Saturday, August 23, 2008

I love your comments, Burton. I also know what you mean about various states of undress. Little kids don't have too much modesty or too much interest except out of curiosity. I never worried as much about nudity in a movie my children might see as much as I was concerned over violence. I do worry about how young some of the current models are. There were some ads in Rolling Stone back in the 90s that could have only appealed to pedophiles. It was Calvin Klein in the heroin chic era and there were a couple of half clothed about 12 year-olds as models. I stopped my subscription to the magazine and wrote to them about why. That particular campaign was discontinued--many people wrote--but lately I've noticed the same tendency creeping into various areas of advertising.

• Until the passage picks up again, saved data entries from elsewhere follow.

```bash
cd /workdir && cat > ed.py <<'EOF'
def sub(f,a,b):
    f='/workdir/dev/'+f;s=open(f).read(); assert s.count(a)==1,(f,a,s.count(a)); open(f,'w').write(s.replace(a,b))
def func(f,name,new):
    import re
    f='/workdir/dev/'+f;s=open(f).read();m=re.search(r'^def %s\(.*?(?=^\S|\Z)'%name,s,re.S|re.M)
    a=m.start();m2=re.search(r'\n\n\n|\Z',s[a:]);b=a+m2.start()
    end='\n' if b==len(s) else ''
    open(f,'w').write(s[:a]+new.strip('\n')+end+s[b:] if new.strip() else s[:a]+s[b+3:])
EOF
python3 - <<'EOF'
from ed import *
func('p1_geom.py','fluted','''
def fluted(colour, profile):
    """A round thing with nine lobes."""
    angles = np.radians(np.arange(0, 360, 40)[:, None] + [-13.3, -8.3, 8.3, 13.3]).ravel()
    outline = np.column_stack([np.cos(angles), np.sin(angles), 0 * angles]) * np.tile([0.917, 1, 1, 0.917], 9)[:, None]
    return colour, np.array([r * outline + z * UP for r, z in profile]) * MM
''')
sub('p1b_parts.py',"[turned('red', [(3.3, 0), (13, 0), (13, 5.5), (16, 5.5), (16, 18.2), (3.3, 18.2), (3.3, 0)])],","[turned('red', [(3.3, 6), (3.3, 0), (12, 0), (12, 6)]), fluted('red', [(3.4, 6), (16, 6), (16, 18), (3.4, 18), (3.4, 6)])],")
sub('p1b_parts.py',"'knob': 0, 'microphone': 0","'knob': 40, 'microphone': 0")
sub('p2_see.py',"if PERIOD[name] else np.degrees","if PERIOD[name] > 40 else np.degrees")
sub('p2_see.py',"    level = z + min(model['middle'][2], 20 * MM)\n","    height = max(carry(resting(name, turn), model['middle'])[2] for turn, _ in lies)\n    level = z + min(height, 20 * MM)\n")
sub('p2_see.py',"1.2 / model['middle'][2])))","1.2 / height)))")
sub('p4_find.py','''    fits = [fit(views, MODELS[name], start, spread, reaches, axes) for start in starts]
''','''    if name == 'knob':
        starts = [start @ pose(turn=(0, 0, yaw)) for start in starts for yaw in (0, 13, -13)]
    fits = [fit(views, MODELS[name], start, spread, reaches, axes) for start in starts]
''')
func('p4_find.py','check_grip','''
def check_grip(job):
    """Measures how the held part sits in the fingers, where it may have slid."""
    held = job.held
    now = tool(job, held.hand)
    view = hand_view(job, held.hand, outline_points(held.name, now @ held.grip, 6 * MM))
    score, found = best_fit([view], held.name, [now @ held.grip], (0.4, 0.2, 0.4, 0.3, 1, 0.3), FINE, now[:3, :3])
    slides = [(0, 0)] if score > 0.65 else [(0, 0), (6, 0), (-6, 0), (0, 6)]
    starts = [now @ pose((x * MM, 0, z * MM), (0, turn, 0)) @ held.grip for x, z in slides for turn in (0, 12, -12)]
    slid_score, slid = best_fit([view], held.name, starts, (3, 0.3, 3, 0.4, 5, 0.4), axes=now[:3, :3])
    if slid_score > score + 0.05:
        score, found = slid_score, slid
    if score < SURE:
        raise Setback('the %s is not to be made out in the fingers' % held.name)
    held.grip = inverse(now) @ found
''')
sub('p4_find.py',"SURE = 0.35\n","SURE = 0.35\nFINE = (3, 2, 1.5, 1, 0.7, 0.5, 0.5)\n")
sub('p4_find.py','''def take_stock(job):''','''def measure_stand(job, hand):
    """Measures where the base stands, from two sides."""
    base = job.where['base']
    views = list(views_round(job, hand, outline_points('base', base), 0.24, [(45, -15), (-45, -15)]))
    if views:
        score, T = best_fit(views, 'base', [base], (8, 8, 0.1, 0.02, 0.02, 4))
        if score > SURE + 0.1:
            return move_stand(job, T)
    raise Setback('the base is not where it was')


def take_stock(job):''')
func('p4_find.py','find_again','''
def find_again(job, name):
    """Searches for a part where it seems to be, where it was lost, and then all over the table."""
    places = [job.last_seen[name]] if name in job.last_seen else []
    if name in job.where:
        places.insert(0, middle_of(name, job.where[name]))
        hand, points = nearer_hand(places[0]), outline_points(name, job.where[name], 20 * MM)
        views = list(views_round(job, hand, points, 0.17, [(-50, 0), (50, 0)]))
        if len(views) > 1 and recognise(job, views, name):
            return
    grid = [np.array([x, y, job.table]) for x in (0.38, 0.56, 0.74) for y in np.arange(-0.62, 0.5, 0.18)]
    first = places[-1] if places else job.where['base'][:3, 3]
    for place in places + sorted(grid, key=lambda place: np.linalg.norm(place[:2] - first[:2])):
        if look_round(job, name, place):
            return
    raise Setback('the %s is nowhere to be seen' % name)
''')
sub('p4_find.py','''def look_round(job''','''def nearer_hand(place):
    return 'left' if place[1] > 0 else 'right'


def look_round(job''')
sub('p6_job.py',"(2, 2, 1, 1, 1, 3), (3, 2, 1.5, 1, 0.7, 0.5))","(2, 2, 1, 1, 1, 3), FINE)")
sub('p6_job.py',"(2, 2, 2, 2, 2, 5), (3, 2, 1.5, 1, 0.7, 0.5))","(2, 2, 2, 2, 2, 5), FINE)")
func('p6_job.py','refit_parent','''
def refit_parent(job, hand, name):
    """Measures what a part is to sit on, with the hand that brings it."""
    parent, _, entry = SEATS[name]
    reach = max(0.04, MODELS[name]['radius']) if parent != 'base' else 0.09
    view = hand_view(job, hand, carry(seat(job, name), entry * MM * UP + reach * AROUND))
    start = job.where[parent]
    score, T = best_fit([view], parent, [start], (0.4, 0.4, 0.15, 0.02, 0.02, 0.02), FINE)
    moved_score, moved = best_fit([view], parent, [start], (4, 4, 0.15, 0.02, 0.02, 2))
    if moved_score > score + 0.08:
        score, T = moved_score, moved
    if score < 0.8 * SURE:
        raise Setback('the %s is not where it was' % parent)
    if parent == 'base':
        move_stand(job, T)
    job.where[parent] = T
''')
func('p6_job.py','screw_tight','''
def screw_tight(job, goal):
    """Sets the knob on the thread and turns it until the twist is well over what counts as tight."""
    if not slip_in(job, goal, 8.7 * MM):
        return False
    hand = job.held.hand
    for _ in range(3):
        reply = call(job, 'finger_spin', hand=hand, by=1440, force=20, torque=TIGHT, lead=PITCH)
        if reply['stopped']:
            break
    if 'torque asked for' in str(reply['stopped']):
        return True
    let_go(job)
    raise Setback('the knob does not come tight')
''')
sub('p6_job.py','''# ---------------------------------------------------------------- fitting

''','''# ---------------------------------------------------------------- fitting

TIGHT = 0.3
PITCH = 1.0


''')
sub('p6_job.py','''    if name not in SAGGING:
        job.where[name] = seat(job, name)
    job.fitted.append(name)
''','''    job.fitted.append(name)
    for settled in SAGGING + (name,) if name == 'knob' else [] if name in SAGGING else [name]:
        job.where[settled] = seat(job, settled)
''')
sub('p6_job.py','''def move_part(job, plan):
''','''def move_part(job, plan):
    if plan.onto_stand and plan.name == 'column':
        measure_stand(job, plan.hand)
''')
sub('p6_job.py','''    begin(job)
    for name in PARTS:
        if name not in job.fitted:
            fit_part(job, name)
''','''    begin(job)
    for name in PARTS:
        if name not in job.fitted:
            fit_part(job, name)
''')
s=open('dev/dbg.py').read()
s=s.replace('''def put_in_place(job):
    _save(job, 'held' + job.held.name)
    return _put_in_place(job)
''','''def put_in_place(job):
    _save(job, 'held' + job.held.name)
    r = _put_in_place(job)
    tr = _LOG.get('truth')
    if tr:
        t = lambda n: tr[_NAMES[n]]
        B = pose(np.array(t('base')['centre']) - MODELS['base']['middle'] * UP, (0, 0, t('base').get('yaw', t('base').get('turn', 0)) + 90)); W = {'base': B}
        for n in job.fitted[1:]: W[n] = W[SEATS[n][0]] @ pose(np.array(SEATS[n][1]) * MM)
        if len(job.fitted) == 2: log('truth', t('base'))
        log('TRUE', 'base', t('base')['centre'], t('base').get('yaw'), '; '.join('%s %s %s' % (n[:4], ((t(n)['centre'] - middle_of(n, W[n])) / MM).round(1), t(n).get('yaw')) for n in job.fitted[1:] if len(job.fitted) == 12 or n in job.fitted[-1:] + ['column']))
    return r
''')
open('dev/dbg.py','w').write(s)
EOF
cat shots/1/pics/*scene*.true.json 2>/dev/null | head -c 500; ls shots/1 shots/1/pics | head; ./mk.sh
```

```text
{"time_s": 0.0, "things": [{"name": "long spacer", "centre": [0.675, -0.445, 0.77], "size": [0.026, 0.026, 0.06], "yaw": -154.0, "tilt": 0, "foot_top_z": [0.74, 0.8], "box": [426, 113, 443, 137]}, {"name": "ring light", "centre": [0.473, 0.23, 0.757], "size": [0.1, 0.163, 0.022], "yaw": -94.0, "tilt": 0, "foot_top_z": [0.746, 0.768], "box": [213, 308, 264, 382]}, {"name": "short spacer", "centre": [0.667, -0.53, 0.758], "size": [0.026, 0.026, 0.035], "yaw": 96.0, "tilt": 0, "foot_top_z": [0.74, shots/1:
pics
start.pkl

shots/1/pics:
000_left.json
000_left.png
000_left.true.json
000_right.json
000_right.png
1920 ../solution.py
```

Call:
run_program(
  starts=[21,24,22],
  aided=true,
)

Super thin models were in the news last year after a couple of deaths with global attempts to encourage actual caloric intake. Now more and more images seem to be just barely pubescent. Or else there are the role model celebs like Paris Hilton. Her visit to a local Macy's makes me question their quality as well as taste. Maybe mine is a larger resistance to the Madison Avenue attempt to hand me some prepackaged image I am to portray. I can only speak from a woman's point of view, but if this is liberation, I want nothing to do with it.
More on the whole feminism issue later.

3 comments:

Bridgett said...

Dave Barry's take on the Calvin Klein ads:

"Some other commercial personalities who aroused great hostility were Sally Struthers; the little boy who lectures you incessantly about Welch's greap juice; the young people in Mentos commercials (don't you think those kids should all be sent to military school?); everybody in all Calvin Klein commercials ("I am sure they are what hell is really like," observed one reader); the little girl in the Shake 'N Bake commercial--Sotherners REALLY hate this little girl;..."

And so on.

I'll bring the book over. Maybe it will help.

pk said...

Aha. G'day. I can see where she gets it from now. I know she'll just love me saying that.

Bridgett said...

Oh, you know, can't fight genetics, all that jazz.